In particular, Wendy’s recently announced (and highly controversial) plans to introduce dynamic pricing strategies suggest that the company is trying to stay ahead of consumers’ price-saving tactics with its own profit-protecting tactics. Beginning in 2025, some store locations will adjust the prices of menu items, on the basis of activity levels within that store. Aided by the rollout of digital menu boards, the move aims to improve both customer and staff experiences.

The reaction to the announcement was immediate—and overwhelmingly negative. Customers took to social media, calling for boycotts of participating locations. Comparisons were drawn to other industries that have already adopted dynamic pricing, especially ride-sharing platforms like Uber or Lyft. Many decried the use of surge pricing and claimed that the move represented an example of price gouging.

In response to the public backlash, Wendy’s released a second statement, clarifying its new pricing strategy. The company assured customers that participating restaurants would not increase their prices during especially busy times (i.e., pricing higher in response to surges in demand) but rather would provide different menu variations and discounts to consumers during slower periods (i.e., pricing lower to attract price-conscious buyers). But even with this clarification, many observers accused Wendy’s of just trying to gain control of the narrative by introducing a seemingly more palatable description of the flexible pricing model.

This move is in line with Wendy’s expressed interest in expanding technology-enhanced customer experiences, in ways that can provide its clientele with a higher degree of perceived personalization. The fast-food company has reportedly invested around $30 million into developing technology to support its dynamic pricing rollout, indicating a long-term goal of integrating various technology-enabled and pricing strategies, even despite initial public resistance.

The initial rollout and ensuing backlash also highlights the public’s sensitivity to pricing changes and innovations, especially when a strategy has never been employed in that sector before. Wendy’s is one of the first to introduce fluctuating prices in the food industry. Even if some customers seem more willing to embrace such dynamic pricing models, long-term acceptance remains to be seen.

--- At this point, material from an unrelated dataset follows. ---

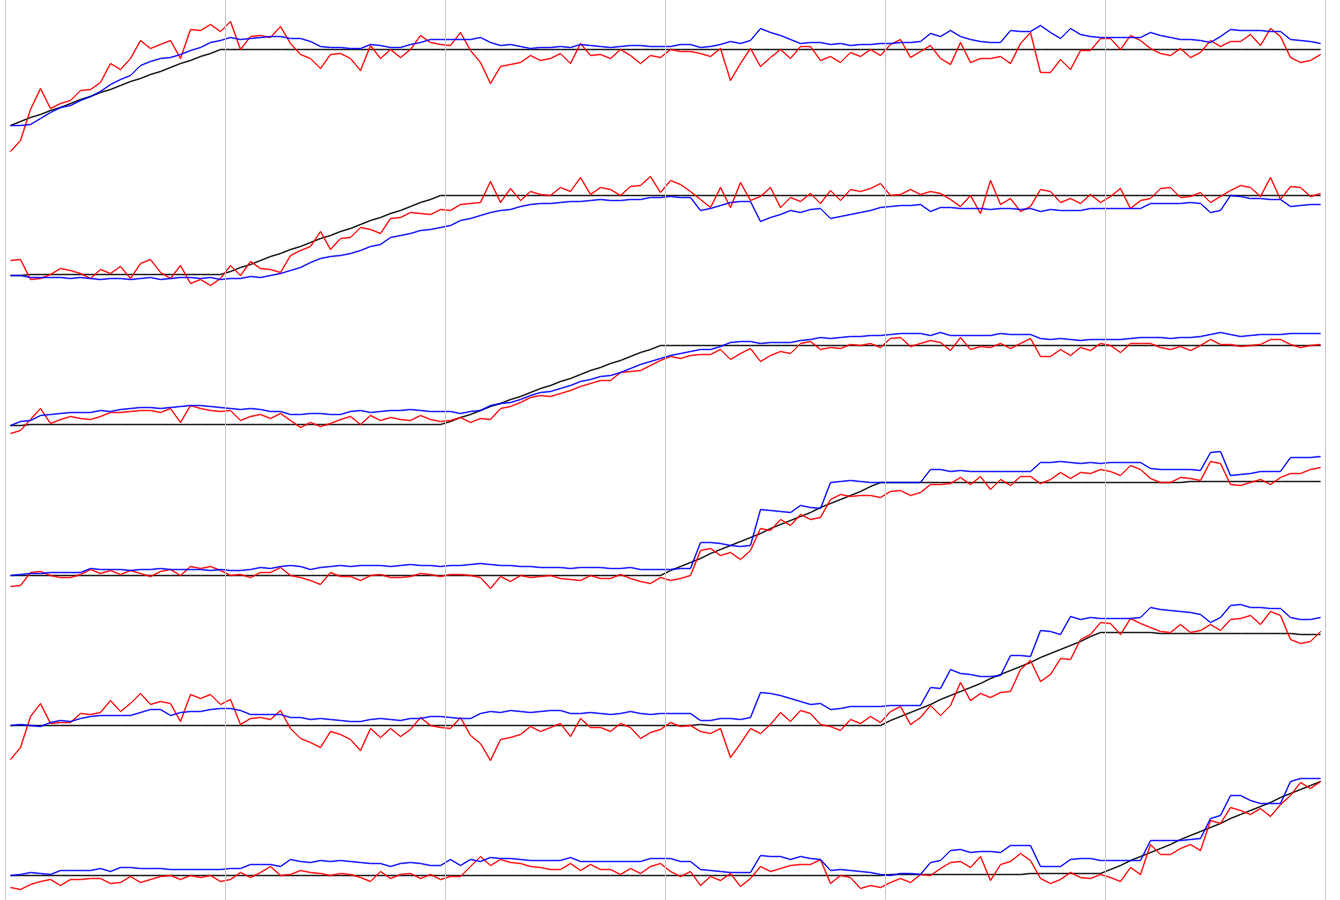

Their popularity, effectiveness, and growth in other sectors offers a powerful incentive for the initiative though. Dynamic pricing has long been the standard pricing model for the travel industry, especially among airlines and hotels. In those sectors too, initial consumer reactions to the shifting prices were mixed, but many travelers have come to accept the model, to the extent that it now is established as a norm. Moreover, as dynamic pricing becomes more popular across a variety of industries, it might become more accepted as a whole. 

Discussion Questions

  1. Why would Wendy’s attempt to employ dynamic pricing, rather than raise its prices in a more traditional way?
  2. If Wendy’s continues to use dynamic pricing long-term, will it be good or bad for their business, overall?

Sources: Bruce Crumley, “Dynamic Pricing Keeps Spreading Despite Protest From Wendy’s Customers,” Inc., March 11, 2024; Joseph De Avila, “Wendy’s Makes It Clear After Backlash: No Surge Pricing,” The Wall Street Journal, February 28, 2024; Lola Fadulu, “‘Dynamic Pricing’ for Burgers and Shakes? Wendy’s Will Give It a Whirl,” The New York Times, February 27, 2024.